Dengan ajukan PKPU, Henry harus membuat gagasan pembayaran. Saat kesepakatan itu telah dilaksanakan, karena itu telah masuk ranah perdata. Sehinggat, kata Susilo, tidak dapat diserta-mertakan tuntutan pidana.
“Karena bentuk perusahan ada, pinjam pinjam terjadi, pengembalian terjadi. Walau belum seutuhnya,” ujarnya.

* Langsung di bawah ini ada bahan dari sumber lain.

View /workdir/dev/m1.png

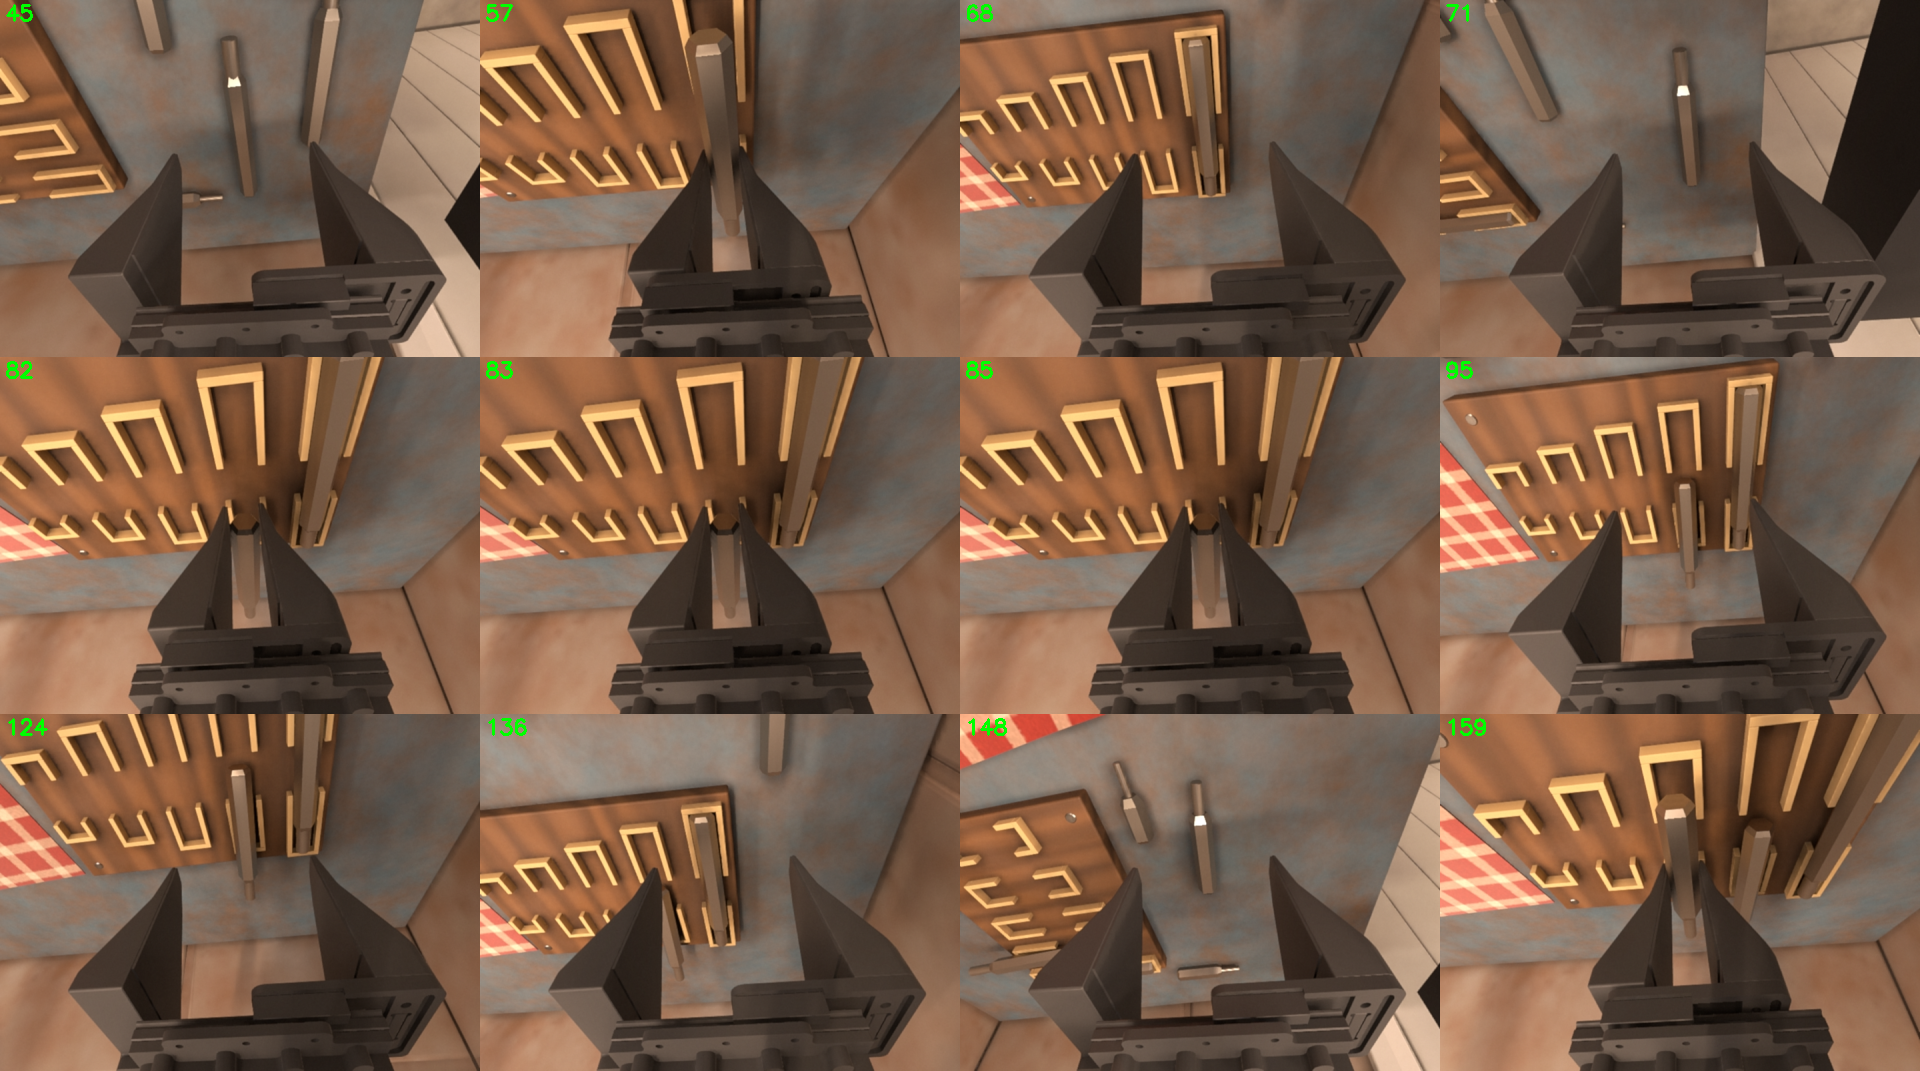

Sangkal Praktek Shadow Banking
Salah satunya dari team kuasa hukum, Andy Putra Kusuma menentang ada praktek shadow banking. Dia menjelaskan jika pengumpulan dana koperasi itu telah sesuai UU Perkoperasian.
Dan shadow banking atau bank gelap itu ditata pada pasal 16 juncto pasal 46 UU Perbankan. Di mana pada dasarnya diterangkan jika faksi yang kumpulkan dana dari warga harus bisa ijin dari Bank Indonesia atau Kewenangan Jasa Keuangan (OJK).
“Tetapi sebetulnya pasal 16 itu dalam UU Perbankan tidak stop di sana. Itu ada pengecualiannya. Itu kecuali pada beberapa pihak atau lembaga-lembaga yang penghimpunan dananya ditata dalam UU yang lain. Nach koperasi ini penghimpunan dananya ditata tertentu dalam UU Koperasi,” tutur Andy.
Maka kata Andy, koperasi taruh pinjam bisa lakukan pengumpulan dana dari warga. Dia menjelaskan proses warga tergabung sebagai anggota, sama seperti dengan saat warga jadi nasabah dengan simpan uangnya di bank.
“Tersebut sebetulnya penghimpunan dana yang sudah dilakukan Indosurya. Tetapi jika disebutkan jika itu shadow banking, itu tidak betul karena pemgumpulan dana ditata dalam UU tertentu,” paparnya.